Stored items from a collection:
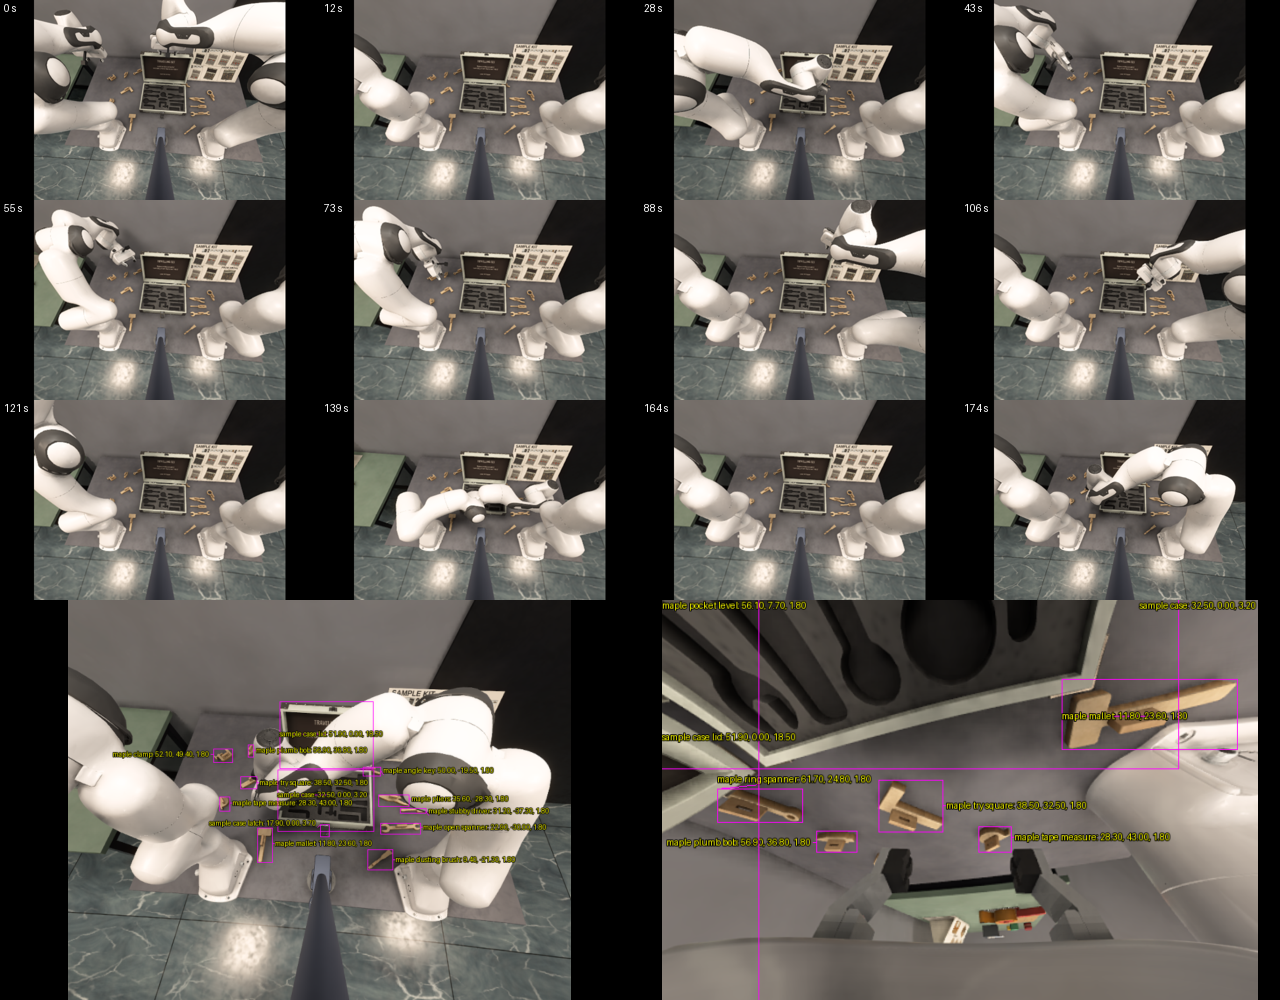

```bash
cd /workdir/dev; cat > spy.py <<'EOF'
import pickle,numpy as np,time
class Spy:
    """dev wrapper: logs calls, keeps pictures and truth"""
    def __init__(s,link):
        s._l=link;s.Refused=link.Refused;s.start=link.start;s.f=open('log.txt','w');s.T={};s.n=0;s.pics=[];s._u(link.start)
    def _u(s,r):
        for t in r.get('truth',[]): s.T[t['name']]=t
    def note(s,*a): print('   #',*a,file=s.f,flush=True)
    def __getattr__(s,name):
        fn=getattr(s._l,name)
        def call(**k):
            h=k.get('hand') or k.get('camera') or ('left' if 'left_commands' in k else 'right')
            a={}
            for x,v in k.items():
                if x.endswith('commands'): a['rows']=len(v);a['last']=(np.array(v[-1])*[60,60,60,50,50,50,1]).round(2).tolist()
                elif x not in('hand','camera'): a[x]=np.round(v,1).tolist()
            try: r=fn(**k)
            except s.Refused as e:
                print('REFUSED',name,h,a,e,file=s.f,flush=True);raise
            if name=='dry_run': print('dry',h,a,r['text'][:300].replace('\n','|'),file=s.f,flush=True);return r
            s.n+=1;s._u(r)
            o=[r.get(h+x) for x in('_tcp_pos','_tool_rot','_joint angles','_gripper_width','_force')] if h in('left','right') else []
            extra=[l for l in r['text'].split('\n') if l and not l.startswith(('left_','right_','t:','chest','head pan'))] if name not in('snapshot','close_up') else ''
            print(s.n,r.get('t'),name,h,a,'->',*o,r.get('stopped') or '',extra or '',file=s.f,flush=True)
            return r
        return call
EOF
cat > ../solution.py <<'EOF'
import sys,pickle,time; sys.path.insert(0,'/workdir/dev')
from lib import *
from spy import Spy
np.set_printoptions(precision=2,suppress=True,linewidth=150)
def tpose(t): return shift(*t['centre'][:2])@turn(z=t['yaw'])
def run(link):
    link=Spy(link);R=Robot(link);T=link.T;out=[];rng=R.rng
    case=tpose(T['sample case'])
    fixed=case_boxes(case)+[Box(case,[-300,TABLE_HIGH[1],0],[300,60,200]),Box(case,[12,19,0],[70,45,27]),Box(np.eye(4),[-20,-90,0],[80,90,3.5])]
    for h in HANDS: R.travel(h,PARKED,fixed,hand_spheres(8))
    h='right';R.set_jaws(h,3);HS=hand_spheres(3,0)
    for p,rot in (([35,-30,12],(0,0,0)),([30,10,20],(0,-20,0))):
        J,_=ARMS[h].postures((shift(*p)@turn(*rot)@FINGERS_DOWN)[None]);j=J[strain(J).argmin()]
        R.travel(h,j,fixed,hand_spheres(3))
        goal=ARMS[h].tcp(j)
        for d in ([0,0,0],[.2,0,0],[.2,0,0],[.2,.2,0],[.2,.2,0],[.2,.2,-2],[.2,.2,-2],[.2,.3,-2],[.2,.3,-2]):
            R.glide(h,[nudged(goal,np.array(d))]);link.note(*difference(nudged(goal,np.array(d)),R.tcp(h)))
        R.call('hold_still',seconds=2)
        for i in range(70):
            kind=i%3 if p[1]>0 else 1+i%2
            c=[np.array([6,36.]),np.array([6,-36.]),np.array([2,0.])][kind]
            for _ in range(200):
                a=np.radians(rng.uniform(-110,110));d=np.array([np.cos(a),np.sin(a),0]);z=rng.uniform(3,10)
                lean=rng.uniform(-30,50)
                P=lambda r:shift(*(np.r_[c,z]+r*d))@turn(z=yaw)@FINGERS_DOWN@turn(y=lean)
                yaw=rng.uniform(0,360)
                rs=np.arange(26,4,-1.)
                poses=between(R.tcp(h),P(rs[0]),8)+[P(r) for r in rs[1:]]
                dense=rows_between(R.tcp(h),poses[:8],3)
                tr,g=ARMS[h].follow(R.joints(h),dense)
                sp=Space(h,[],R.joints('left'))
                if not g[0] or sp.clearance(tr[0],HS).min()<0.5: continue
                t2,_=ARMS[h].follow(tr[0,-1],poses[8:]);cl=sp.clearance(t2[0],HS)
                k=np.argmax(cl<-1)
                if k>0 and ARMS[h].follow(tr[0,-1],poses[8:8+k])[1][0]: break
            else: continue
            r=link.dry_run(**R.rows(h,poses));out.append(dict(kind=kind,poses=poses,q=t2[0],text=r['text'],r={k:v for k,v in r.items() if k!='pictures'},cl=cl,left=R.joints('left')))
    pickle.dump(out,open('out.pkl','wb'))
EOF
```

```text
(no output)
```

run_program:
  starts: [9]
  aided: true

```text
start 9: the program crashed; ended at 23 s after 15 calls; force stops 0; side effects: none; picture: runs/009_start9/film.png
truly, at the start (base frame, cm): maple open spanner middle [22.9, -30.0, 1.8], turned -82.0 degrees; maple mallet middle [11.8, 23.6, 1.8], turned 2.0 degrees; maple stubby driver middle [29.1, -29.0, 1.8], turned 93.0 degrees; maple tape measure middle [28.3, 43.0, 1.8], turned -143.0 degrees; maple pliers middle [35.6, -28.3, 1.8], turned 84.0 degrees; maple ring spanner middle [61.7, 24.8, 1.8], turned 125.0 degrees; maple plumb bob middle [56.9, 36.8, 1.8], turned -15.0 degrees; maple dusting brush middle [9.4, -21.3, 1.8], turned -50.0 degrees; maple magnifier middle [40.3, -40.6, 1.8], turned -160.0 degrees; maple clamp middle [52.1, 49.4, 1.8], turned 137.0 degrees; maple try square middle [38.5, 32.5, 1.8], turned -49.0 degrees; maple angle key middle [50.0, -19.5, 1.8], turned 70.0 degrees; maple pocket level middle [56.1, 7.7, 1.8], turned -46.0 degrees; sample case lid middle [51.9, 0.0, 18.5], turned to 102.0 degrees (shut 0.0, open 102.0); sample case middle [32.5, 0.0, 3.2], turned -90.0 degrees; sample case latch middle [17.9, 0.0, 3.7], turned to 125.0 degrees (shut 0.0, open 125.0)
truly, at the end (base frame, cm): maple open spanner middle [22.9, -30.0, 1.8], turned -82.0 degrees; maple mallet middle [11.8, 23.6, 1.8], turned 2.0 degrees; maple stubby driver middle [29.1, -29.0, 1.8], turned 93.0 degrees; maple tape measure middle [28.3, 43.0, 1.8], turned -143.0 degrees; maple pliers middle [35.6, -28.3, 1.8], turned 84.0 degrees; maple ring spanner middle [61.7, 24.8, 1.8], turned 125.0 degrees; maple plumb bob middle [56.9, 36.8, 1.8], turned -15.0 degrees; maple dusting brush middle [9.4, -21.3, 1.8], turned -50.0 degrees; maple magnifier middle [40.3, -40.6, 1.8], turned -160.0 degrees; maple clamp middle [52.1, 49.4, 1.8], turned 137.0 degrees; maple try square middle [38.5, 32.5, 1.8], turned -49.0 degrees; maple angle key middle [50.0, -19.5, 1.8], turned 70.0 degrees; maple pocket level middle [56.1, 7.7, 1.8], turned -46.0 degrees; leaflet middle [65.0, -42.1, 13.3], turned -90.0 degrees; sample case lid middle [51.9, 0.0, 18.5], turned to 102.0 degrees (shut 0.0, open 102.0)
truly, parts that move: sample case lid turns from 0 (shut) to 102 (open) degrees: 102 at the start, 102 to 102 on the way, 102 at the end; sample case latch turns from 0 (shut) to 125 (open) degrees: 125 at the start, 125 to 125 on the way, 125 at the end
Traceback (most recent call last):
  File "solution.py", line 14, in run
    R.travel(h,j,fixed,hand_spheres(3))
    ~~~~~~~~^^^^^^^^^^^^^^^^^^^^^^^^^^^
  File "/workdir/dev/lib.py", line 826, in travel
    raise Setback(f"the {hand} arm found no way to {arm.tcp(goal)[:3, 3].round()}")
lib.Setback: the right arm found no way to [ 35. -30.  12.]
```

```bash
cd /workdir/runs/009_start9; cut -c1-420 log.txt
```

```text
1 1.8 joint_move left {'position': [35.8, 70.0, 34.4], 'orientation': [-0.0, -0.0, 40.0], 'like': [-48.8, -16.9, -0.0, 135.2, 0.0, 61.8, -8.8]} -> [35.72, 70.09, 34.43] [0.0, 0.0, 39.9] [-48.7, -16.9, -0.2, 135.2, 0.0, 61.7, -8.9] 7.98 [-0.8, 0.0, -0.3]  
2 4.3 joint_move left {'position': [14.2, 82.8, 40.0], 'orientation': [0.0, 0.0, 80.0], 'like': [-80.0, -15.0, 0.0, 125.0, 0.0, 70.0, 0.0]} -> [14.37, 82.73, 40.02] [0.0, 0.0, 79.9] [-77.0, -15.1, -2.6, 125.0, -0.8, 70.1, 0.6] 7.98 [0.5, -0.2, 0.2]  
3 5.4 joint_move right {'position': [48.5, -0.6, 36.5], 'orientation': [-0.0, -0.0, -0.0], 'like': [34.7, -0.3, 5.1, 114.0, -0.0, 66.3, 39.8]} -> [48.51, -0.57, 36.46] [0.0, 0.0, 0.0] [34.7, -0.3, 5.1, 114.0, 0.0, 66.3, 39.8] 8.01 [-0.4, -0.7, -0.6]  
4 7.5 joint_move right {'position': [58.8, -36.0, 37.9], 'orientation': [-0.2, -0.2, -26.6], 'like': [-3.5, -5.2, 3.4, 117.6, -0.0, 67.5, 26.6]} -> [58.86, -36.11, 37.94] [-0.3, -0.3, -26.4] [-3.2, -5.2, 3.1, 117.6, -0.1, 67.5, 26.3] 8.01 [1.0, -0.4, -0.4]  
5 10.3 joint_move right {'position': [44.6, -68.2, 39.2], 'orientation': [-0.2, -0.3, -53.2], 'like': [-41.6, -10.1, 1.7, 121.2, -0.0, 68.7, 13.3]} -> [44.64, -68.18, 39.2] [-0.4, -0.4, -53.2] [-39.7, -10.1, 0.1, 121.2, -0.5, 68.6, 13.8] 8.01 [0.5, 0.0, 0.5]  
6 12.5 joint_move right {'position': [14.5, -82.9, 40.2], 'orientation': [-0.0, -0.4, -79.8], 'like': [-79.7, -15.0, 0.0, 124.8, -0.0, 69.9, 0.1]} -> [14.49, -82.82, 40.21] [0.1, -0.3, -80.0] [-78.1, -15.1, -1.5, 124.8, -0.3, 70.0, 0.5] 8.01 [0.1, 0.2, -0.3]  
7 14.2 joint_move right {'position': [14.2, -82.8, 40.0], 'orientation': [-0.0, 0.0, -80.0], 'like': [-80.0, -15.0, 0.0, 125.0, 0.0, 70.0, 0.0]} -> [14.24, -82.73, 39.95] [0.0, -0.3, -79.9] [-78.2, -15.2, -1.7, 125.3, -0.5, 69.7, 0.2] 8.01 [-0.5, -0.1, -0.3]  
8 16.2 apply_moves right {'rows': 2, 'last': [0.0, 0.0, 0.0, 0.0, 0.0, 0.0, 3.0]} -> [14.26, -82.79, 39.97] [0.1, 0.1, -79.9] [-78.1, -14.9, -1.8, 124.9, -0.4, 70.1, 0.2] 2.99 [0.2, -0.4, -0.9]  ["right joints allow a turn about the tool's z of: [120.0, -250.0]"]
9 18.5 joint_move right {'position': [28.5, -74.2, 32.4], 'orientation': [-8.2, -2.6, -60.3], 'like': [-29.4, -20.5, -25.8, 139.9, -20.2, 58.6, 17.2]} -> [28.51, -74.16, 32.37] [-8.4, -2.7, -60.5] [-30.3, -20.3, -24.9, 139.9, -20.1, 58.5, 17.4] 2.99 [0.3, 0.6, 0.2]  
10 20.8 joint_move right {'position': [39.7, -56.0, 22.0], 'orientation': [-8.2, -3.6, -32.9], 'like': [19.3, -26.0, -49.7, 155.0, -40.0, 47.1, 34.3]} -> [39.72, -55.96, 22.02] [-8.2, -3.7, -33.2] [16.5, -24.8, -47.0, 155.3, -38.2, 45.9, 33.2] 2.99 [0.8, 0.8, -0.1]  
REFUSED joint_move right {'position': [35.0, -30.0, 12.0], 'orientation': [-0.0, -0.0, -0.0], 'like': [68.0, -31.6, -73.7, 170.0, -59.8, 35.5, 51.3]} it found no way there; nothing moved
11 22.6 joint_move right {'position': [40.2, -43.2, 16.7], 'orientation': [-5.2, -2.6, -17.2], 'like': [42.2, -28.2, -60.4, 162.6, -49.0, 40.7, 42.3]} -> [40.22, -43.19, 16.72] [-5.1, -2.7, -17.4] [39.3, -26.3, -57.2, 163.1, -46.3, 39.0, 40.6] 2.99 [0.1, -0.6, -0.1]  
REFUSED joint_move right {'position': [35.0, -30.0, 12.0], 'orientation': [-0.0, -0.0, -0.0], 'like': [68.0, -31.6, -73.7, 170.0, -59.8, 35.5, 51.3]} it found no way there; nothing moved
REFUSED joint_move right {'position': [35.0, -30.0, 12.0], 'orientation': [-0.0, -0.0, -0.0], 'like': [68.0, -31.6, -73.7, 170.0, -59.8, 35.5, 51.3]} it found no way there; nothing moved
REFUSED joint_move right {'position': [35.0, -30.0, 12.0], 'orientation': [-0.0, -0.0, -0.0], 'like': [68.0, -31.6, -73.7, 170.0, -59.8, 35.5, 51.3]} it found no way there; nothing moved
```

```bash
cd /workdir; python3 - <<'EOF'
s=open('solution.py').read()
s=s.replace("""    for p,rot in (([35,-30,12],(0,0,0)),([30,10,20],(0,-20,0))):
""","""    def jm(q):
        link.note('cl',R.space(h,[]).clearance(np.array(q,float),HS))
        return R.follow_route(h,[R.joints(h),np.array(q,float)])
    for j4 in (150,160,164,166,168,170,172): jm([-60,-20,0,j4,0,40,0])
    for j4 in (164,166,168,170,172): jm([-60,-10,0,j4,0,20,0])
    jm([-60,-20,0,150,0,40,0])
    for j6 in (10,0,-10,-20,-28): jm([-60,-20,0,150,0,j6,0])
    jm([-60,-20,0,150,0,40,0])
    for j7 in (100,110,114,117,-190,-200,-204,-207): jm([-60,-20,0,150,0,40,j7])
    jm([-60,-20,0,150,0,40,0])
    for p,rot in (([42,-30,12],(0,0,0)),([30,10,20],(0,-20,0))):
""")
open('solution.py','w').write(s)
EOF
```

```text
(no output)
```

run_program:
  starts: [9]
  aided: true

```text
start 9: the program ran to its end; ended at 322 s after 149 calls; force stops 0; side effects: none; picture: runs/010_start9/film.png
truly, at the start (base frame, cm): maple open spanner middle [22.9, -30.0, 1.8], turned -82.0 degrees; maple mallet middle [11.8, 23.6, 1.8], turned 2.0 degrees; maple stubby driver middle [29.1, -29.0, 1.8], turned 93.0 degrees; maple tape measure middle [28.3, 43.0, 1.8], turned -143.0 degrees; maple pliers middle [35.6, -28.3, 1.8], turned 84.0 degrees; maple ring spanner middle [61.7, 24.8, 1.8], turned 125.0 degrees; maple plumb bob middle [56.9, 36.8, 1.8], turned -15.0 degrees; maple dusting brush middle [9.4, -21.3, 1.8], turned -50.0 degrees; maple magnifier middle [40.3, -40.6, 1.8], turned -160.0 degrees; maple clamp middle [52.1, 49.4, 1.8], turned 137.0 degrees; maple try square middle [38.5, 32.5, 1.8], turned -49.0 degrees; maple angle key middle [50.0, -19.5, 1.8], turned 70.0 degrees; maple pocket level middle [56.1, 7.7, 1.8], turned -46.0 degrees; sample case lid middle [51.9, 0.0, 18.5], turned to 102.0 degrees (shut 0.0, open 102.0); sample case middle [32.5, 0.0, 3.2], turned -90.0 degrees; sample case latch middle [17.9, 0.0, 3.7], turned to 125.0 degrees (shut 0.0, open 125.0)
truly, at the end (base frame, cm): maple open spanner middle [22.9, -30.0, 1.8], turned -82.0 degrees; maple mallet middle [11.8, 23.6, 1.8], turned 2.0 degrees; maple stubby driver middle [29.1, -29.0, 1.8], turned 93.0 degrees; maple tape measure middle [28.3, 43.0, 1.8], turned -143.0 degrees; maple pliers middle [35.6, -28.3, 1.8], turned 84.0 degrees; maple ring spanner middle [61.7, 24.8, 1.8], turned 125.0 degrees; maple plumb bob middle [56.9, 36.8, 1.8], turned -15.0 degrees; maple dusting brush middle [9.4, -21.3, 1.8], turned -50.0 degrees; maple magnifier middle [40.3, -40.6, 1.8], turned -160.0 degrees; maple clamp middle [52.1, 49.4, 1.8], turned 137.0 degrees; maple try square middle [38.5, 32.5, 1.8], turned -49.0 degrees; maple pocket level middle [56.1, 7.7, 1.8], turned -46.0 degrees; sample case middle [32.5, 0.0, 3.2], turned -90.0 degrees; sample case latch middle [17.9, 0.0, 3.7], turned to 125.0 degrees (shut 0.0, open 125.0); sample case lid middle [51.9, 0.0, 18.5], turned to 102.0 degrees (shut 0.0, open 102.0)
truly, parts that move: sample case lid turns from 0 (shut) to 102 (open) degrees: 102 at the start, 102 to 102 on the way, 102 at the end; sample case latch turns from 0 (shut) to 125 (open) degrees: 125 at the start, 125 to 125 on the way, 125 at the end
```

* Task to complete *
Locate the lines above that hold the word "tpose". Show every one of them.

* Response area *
def tpose(t): return shift(*t['centre'][:2])@turn(z=t['yaw'])
    case=tpose(T['sample case'])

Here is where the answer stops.